These last bear some consideration. I think they reveal a bit of bias in our thoughts.
How many people play "Living" games? How many people are paying for the character builder? I think we tend to overestimate such things - just because we on EN World go to cons and play Living games, and use computer aids. But I don't know if those impose a similarity of experience throughout the entire gaming population.
By themselves? Certainly not. I've never played a Living X game in my life and don't particularly want to, and I'm not about to let the Character Builder get in the way of homebrewing up some races if I feel like it.
Nevertheless, they do contribute to a homogenous experience. They help spread the popularity of a specific style of play.
I will note one other thing - there were few games out there when AD&D was king. These days, people looking for a variant experience could alter D&D, or they could play another game entirely.
*blink* You must not have been playing AD&D in the same world I was. My recollection is that there was a ton of other games. Games ranging from Vampire to Rifts to GURPS to Shadowrun to Amber to Ars Magica - and God knows how many others - all got their start in the AD&D era.

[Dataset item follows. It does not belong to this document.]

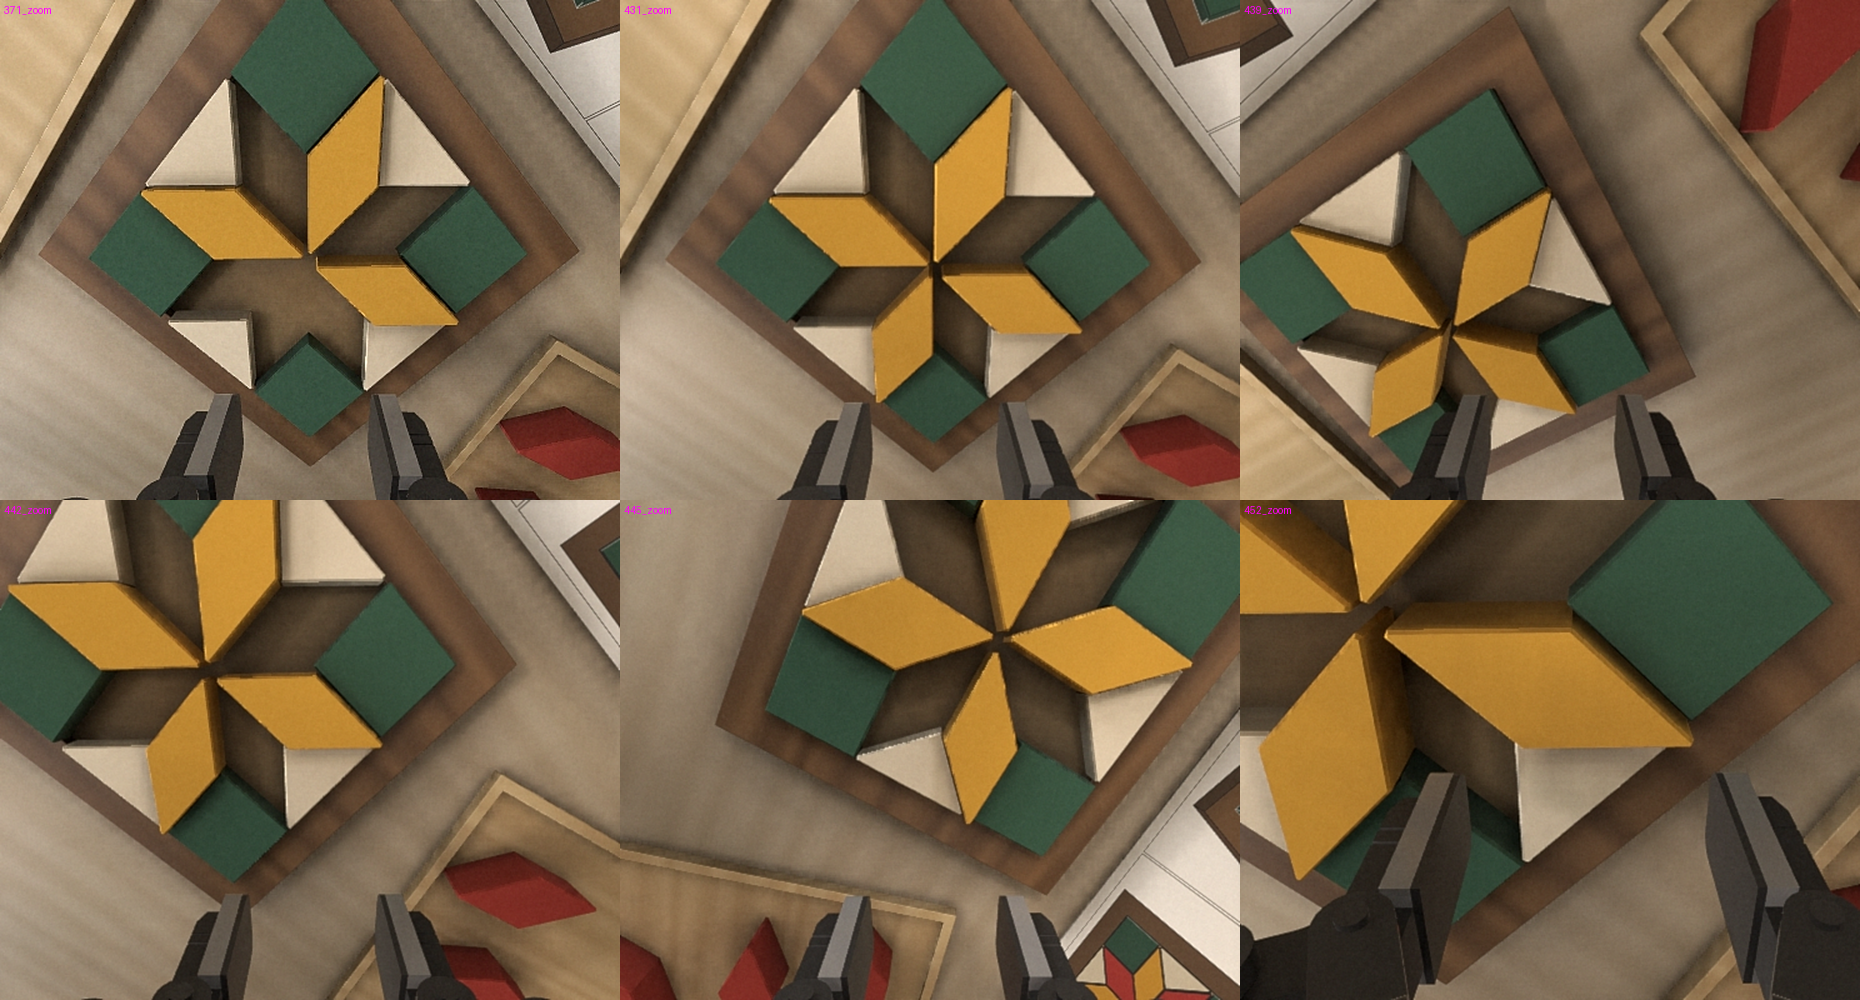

Back then, every gamer and his dog thought they had what it took to found their own game company and make a go of it. Some of them were even right. Meanwhile, lots of players who had been sucked in by the D&D craze were getting bored with AD&D and looking for the new shiny, and MMOs hadn't yet siphoned off all the casual gamers, so there was enough money sloshing around the market to support a lot of startups... for a while.
From what I've seen, while there may be more non-D&D games today in terms of number of products on the market, the number of popular non-D&D games has drastically declined. There was once a time, as TSR spiraled toward bankruptcy, when White Wolf looked like it might actually mount a challenge to topple D&D from its throne. Can you even remotely conceive of any tabletop game being in a position to say that today?